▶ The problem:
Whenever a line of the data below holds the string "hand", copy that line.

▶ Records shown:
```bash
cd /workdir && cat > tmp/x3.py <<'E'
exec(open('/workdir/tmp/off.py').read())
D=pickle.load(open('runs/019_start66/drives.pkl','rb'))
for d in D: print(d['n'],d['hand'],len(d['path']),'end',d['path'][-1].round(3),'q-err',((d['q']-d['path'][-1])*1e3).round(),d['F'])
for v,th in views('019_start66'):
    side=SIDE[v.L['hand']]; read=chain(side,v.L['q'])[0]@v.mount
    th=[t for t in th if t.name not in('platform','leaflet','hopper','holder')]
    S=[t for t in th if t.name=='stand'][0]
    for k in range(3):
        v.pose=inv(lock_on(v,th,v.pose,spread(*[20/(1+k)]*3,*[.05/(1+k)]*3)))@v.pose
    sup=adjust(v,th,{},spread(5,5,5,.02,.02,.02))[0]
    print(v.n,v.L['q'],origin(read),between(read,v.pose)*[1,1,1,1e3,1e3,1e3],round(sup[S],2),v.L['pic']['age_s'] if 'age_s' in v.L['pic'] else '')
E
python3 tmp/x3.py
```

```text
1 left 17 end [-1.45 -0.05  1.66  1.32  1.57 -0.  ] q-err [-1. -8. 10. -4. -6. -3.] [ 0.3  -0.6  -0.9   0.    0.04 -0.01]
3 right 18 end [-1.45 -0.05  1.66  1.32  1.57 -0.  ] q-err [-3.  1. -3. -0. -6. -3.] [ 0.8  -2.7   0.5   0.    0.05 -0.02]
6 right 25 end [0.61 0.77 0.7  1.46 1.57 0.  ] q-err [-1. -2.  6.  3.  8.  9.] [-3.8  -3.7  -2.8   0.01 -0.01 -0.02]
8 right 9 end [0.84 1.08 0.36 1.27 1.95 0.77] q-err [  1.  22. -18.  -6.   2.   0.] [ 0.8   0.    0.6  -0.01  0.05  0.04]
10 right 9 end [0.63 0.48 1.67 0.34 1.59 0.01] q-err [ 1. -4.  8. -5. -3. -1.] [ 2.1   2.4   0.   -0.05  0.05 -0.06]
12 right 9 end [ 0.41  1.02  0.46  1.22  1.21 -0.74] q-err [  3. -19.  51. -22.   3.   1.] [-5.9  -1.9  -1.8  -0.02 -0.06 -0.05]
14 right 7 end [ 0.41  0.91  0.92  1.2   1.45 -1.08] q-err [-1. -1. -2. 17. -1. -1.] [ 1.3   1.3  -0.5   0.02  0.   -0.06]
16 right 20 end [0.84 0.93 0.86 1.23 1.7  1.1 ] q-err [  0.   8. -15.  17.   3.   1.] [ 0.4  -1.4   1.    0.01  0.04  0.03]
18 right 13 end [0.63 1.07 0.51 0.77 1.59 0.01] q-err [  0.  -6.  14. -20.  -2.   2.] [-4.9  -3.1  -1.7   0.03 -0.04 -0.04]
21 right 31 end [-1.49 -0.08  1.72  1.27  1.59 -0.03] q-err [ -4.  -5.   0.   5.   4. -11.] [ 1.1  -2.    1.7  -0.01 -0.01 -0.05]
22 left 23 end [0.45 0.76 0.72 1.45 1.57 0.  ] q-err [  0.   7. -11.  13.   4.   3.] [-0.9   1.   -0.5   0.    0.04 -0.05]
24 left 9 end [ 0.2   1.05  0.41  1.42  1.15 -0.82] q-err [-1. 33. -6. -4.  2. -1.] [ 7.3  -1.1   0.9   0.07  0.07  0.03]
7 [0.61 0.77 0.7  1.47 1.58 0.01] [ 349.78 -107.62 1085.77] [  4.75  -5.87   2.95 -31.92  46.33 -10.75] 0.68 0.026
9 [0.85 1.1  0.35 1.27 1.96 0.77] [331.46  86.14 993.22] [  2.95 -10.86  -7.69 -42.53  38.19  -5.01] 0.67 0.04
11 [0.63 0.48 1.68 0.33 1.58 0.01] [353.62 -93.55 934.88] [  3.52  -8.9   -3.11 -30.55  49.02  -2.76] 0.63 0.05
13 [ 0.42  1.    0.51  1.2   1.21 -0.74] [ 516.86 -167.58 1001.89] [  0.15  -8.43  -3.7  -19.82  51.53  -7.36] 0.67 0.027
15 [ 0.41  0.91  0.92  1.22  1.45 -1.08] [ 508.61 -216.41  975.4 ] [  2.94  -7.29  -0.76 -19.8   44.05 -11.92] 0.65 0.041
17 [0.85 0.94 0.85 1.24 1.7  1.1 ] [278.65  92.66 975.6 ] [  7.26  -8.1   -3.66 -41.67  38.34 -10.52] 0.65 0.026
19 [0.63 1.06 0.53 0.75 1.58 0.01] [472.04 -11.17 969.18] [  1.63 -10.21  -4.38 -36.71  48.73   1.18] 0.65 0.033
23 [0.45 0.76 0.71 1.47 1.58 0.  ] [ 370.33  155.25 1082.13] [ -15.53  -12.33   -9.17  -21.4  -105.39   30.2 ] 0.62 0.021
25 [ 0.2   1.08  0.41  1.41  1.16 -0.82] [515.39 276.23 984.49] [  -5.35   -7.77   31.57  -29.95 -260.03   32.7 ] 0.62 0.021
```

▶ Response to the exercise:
for d in D: print(d['n'],d['hand'],len(d['path']),'end',d['path'][-1].round(3),'q-err',((d['q']-d['path'][-1])*1e3).round(),d['F'])
    side=SIDE[v.L['hand']]; read=chain(side,v.L['q'])[0]@v.mount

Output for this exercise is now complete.